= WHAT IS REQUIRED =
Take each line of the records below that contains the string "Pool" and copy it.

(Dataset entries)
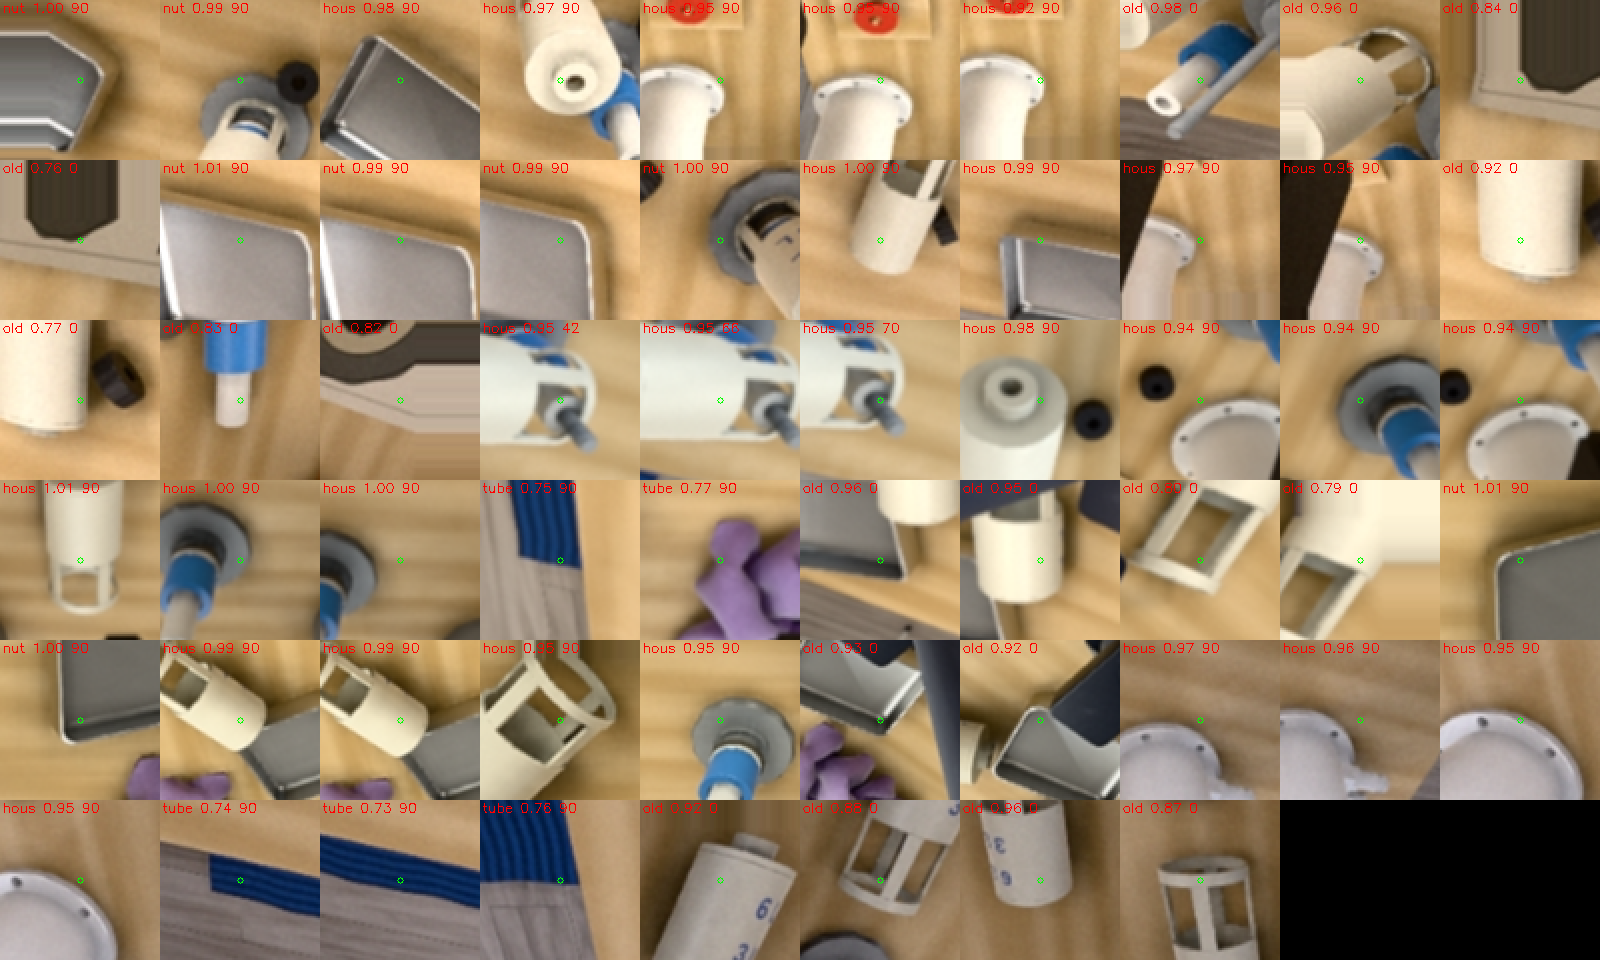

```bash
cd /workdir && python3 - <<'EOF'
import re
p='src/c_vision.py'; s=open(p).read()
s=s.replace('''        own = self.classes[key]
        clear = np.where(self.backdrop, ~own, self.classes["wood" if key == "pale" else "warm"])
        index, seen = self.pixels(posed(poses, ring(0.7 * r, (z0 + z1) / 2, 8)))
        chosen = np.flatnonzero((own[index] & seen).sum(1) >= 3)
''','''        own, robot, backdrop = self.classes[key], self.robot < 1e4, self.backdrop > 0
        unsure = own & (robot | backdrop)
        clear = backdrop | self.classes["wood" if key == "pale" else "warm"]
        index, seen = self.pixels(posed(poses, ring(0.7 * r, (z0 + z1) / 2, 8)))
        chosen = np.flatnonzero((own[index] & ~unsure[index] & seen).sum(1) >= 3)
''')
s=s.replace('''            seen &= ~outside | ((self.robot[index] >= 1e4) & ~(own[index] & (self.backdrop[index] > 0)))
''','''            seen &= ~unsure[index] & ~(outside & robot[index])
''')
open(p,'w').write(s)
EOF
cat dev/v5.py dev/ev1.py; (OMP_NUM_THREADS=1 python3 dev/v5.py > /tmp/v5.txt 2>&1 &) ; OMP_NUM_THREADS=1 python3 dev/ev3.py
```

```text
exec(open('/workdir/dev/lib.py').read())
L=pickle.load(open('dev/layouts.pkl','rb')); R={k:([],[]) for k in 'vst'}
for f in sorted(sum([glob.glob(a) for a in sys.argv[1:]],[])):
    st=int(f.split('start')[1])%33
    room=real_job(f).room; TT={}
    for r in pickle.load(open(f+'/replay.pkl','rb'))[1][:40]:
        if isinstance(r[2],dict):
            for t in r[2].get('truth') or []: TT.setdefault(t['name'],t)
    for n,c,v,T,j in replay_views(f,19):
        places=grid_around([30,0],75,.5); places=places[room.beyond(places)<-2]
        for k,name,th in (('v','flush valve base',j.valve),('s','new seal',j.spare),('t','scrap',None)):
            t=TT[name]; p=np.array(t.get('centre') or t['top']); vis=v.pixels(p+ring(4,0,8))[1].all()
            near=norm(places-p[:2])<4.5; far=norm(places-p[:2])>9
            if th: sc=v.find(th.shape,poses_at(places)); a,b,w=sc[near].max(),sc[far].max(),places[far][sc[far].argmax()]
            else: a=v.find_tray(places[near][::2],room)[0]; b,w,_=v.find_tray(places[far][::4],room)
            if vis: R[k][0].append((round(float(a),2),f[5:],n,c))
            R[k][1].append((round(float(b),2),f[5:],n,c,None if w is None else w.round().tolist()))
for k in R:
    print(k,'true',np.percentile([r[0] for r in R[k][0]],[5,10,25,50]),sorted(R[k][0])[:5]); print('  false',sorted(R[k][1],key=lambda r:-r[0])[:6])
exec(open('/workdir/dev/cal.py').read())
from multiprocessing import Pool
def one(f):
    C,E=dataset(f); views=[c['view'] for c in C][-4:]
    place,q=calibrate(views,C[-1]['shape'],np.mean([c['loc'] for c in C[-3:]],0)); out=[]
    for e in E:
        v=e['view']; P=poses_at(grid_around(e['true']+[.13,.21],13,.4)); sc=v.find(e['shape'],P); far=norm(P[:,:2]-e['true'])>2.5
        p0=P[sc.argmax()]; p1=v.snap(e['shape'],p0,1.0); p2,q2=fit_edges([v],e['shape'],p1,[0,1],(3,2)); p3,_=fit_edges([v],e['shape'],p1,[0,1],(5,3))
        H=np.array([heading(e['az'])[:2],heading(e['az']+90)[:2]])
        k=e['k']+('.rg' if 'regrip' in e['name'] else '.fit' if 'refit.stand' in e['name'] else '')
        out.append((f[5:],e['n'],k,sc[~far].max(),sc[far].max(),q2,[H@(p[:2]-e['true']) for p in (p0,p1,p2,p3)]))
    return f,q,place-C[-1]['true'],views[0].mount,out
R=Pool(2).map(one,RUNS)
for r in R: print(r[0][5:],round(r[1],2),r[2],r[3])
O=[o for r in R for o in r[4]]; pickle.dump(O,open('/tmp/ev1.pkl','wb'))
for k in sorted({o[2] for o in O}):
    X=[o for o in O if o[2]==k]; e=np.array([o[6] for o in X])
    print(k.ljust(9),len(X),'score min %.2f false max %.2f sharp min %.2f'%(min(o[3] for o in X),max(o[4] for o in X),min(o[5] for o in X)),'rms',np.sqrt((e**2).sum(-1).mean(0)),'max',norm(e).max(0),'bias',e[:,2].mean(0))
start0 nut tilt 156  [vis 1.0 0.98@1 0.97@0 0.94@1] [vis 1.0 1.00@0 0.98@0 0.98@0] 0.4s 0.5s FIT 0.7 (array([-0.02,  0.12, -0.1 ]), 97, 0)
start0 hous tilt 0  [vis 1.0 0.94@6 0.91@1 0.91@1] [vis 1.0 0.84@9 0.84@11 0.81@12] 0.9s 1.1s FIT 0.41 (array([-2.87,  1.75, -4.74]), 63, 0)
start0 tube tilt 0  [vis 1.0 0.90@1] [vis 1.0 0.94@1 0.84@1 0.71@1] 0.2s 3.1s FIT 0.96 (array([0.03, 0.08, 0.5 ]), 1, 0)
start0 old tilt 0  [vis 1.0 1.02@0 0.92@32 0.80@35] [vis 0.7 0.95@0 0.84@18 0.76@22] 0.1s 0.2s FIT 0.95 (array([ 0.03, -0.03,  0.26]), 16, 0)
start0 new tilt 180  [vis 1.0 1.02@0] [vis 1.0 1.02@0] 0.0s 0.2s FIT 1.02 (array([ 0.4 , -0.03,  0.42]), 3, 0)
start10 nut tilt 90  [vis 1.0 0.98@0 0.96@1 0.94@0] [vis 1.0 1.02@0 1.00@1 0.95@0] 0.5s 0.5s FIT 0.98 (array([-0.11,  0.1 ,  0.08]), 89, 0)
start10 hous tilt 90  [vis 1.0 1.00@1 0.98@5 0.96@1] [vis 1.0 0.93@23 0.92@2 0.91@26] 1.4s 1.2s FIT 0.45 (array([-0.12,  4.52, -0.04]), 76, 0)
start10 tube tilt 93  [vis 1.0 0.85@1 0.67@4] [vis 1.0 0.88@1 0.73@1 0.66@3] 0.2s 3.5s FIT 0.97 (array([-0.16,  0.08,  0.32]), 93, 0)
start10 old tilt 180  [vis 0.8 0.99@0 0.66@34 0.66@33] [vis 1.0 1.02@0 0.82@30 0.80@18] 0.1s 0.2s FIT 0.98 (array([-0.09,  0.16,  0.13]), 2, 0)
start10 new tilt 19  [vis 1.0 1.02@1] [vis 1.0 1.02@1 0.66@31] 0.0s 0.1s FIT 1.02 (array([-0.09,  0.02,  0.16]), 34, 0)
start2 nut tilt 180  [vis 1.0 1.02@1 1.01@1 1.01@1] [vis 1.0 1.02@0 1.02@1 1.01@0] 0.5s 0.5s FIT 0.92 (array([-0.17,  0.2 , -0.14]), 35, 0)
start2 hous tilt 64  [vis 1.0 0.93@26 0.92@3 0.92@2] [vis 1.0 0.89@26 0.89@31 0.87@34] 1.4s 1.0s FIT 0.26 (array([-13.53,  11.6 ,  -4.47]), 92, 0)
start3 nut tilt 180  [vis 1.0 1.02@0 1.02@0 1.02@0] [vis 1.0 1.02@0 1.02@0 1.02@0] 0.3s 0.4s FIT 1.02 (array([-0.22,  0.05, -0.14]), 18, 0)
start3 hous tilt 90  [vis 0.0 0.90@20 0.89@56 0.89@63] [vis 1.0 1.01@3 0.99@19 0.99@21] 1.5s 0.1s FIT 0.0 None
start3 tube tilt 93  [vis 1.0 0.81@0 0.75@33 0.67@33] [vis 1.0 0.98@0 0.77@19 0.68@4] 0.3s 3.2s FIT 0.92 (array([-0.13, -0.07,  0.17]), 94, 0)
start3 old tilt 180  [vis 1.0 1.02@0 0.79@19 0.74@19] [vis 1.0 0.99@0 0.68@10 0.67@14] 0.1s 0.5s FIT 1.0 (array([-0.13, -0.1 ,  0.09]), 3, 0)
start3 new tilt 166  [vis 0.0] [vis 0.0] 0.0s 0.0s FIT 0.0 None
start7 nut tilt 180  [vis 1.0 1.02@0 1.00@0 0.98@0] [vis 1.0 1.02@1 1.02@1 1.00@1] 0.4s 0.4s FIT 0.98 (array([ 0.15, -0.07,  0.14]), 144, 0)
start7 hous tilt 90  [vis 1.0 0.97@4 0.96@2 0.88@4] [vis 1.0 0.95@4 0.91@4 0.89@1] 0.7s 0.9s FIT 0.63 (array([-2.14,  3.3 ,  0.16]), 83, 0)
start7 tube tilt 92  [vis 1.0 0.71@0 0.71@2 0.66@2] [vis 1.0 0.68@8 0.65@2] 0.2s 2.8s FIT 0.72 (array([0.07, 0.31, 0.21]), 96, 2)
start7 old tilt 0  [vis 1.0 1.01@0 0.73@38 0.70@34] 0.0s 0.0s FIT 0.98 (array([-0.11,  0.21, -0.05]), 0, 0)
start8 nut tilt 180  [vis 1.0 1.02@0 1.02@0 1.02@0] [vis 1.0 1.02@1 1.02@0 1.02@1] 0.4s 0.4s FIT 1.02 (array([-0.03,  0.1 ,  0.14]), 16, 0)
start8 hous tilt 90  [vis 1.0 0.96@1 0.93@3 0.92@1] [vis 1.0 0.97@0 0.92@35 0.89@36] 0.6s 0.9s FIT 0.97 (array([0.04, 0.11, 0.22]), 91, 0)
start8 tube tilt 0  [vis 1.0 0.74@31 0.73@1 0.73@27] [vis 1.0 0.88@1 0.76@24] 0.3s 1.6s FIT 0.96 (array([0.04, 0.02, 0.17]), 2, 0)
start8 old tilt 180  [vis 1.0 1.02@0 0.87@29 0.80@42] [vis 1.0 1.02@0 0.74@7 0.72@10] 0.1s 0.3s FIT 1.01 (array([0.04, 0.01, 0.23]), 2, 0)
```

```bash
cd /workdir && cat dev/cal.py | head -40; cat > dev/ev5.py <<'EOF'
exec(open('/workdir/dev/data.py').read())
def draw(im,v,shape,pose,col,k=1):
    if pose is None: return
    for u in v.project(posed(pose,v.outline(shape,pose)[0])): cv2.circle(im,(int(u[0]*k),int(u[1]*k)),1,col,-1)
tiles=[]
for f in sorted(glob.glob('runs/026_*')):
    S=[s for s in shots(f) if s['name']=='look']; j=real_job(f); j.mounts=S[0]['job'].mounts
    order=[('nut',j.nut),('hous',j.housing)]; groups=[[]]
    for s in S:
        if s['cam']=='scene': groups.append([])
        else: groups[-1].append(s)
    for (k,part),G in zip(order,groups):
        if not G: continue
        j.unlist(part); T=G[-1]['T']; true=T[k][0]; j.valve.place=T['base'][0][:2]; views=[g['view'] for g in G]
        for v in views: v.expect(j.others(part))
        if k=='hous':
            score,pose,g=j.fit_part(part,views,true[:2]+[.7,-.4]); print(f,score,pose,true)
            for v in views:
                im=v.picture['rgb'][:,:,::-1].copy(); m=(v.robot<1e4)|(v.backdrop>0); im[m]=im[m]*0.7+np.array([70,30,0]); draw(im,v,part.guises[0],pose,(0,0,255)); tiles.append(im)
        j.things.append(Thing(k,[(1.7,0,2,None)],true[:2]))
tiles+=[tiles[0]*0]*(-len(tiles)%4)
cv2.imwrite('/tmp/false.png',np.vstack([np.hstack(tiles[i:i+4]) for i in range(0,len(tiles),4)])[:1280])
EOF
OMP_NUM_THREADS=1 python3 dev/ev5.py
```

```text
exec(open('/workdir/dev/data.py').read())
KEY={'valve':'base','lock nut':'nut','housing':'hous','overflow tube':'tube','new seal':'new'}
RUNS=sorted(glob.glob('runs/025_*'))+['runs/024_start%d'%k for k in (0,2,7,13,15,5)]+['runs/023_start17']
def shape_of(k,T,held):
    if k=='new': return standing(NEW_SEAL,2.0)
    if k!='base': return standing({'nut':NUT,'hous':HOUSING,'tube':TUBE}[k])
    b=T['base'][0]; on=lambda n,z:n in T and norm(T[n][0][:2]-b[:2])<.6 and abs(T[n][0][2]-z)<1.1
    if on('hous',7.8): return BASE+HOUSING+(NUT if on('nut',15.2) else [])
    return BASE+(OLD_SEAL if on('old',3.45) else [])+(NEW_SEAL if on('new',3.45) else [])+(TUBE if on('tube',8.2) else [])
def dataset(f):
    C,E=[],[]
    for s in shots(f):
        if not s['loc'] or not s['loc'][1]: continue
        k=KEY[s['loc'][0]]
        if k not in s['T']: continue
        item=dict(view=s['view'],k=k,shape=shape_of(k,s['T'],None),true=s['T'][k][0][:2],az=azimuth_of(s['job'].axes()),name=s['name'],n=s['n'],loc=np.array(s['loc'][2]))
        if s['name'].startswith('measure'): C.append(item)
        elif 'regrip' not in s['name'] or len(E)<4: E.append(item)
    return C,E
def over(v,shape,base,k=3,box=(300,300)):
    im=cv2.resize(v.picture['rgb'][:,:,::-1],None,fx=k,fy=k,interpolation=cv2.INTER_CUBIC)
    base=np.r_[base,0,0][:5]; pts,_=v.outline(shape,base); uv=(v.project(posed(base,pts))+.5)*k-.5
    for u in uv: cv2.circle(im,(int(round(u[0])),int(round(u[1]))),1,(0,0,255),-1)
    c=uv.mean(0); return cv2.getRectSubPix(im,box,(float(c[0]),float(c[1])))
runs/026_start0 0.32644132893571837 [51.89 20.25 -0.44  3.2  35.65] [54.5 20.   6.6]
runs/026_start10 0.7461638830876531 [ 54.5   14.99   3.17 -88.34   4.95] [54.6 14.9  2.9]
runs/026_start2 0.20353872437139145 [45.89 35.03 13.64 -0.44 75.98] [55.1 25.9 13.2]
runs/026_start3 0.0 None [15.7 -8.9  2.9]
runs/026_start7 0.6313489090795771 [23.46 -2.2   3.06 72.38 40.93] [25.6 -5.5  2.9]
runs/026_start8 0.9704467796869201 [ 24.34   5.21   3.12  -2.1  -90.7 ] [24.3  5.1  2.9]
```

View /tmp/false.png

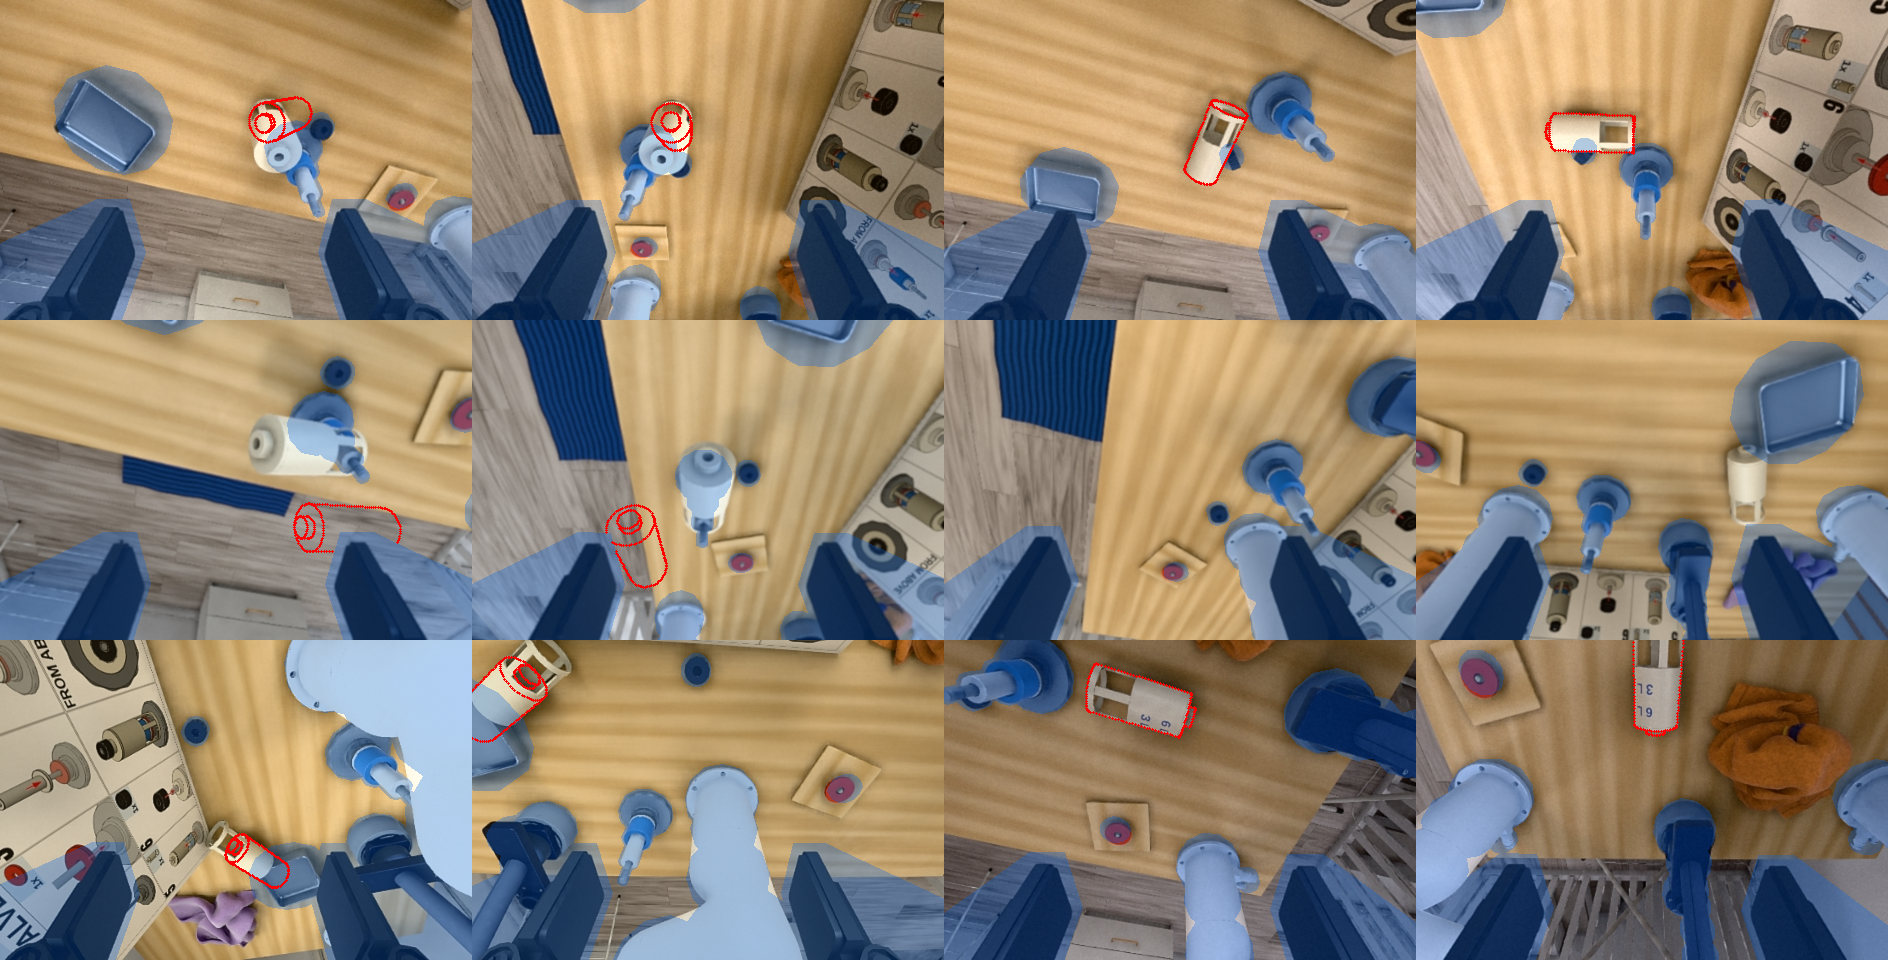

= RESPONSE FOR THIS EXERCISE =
from multiprocessing import Pool
R=Pool(2).map(one,RUNS)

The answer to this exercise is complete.